January 14, 1985: "Spring/Summer 1985 is Karl Davis" at Parsons School of Design [Seventh Avenue @ 40th Street]

August 5, 1985: "Fall/Holiday '85 Collection" ("Karl Davis Presents Haute Couture R.T.W. ‘85") shown at White Columns [325 Spring Street] which was video-recorded in its entirety along with a post-show interview of Davis by Cable News Network's "Style with Elsa Klensch".

November 6, 1985: [Davis's] designs shown during "Fashion Aid" benefit for Ethiopian famine relief at Palladium Discotheque [126 E. 14th Street] which was video-recorded by Ohlmeyer Communications Companies and from which the New York Times cited Davis's white crepe de chine gown,

May 1, 1986: "Karl Davis Fall 1986 Collection" – his sixth and last formal collection — shown at Caffe Roma, a Manhattan restaurant [3 W. 18th Street]

==Personal style==

In 1980, Davis was voted "Best Dressed Male" of his George-Wingate-High-School graduating class.

In the feature article "Karl Davis: A New, Up-and-Coming Designer Who Enjoys Dressing Up," Mr. High Fashion (September 1986), columnist Yoko Hamada stated, "Although many designers dress well, it's hard to find someone who loves dressing up as much as Karl. He is very fond of fashion: it’s as if he was born to enjoy wearing clothes. The clothes he wears are not shockingly avant-garde or showy. Karl is a unique dresser whose taste is classic, as well as modern, neat and refined. He creates his tasteful and sophisticated look by skillfully combining brand name clothes, antiques, and ordinary garments."

==Illness and death==

On May 2, 1987, Davis died of pneumonia at Brookdale Hospital Medical Center in Brooklyn, New York. Davis’s death was due to complications from HIV/AIDS.

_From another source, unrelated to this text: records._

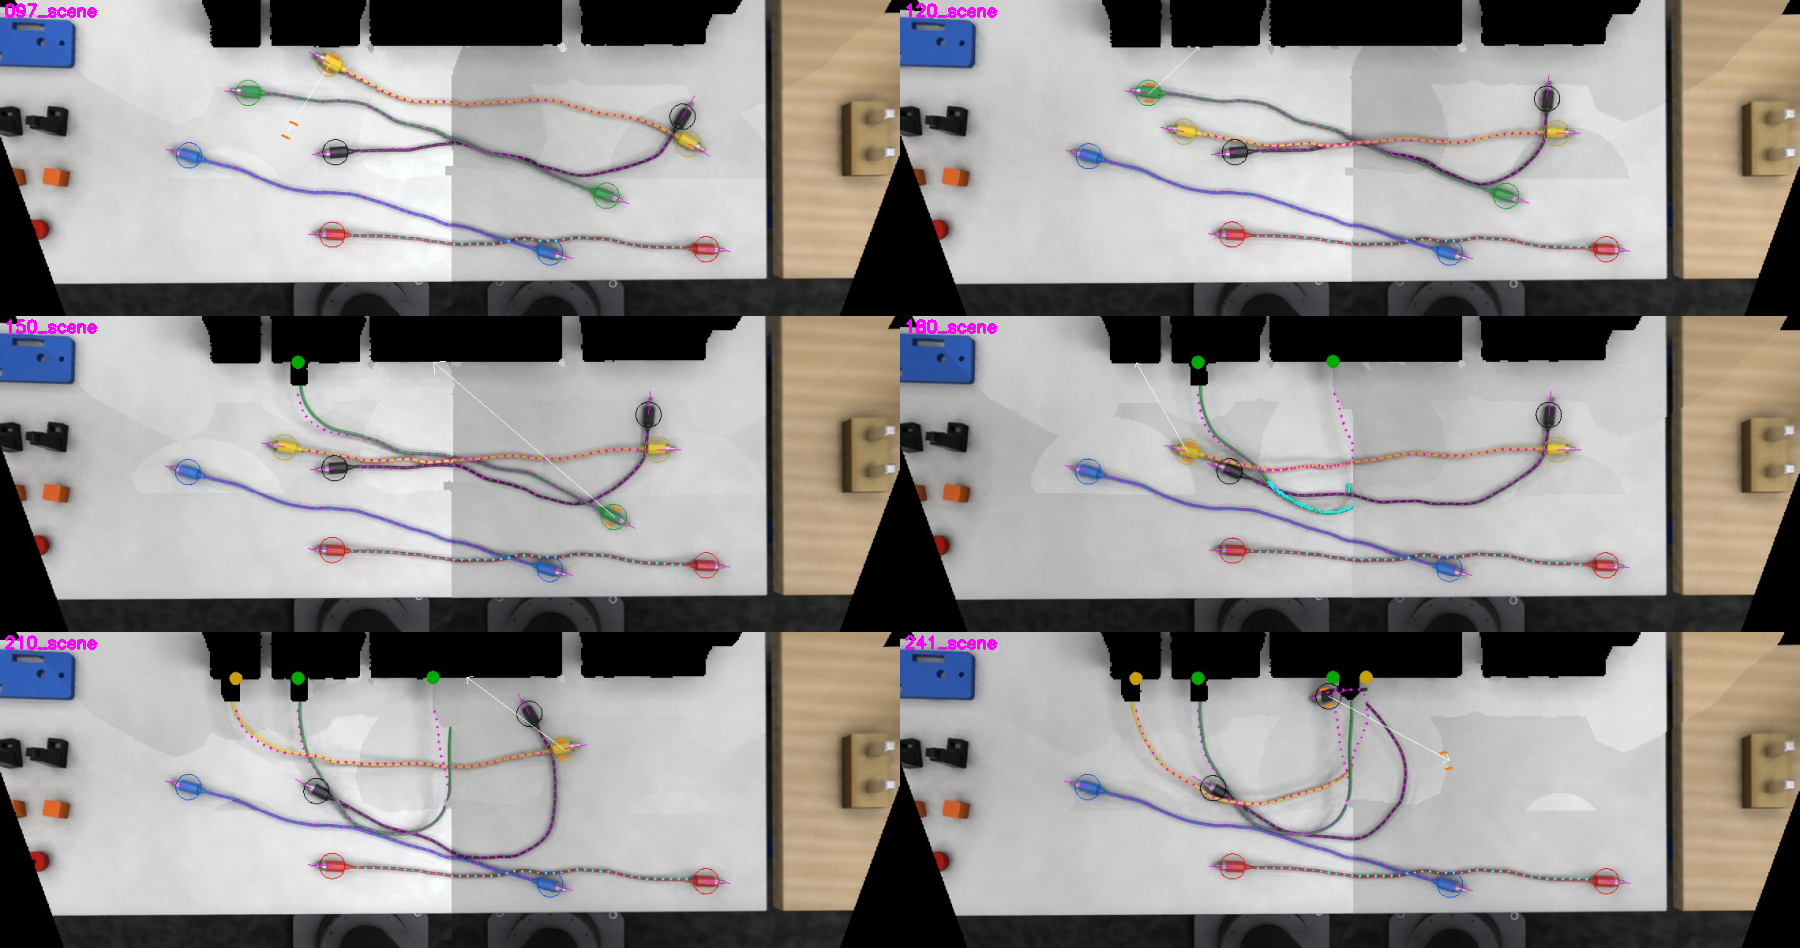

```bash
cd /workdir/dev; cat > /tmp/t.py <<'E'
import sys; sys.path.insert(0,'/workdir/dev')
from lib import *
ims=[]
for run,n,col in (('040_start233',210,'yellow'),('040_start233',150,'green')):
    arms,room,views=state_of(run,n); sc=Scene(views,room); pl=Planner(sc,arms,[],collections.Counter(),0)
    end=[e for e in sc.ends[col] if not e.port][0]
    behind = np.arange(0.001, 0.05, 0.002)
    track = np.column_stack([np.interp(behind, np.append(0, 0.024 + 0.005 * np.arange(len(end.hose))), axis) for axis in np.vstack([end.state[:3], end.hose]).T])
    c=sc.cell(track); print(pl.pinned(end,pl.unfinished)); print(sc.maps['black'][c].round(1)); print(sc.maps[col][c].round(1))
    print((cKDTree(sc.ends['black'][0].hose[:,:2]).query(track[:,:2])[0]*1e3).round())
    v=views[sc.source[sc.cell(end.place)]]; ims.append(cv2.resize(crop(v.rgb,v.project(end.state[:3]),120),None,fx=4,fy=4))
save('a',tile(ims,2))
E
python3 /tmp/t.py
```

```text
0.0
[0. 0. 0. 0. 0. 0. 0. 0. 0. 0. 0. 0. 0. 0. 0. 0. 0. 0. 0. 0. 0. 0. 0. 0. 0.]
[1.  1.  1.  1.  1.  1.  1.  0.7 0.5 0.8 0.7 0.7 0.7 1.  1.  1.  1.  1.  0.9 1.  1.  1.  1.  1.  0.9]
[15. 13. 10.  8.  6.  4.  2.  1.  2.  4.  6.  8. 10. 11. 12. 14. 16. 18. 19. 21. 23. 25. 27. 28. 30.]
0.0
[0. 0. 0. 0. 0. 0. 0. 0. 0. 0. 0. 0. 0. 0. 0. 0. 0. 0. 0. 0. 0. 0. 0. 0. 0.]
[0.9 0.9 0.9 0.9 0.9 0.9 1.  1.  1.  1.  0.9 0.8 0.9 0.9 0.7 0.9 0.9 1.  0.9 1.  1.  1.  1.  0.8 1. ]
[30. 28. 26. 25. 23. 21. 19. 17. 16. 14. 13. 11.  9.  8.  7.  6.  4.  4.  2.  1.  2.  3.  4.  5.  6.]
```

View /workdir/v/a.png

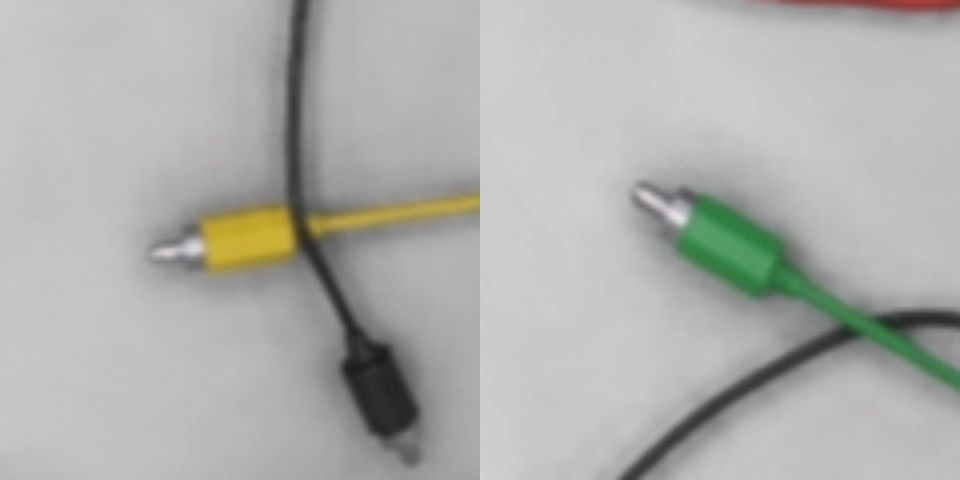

In her December 8, 1987 Wall Street Journal article "Designer Deaths: AIDS Is Decimating The Fashion Business . . .", reporter Carol Hymowitz cites - along with fellow designers Perry Ellis, Chester Weinberg, Willi Smith, Tracy Mills, and Mark Pennywell - ". . . budding talent Karl Davis, who created a line of classic women's clothing . . ." as among the enormous toll of other talents in the fashion business succumbing to an alarming surge in HIV/AIDS-related casualties.

Funeral services for Davis were held on May 7, 1987 at St. Mary’s Church of Christ in Brooklyn, New York, followed by interment at Cypress Hills Cemetery.

Davis was survived by his parents, Rose and Lembert Davis of Brooklyn, and three sisters, Jackie and Robin, both of Brooklyn, and Andora Boyd of Virginia.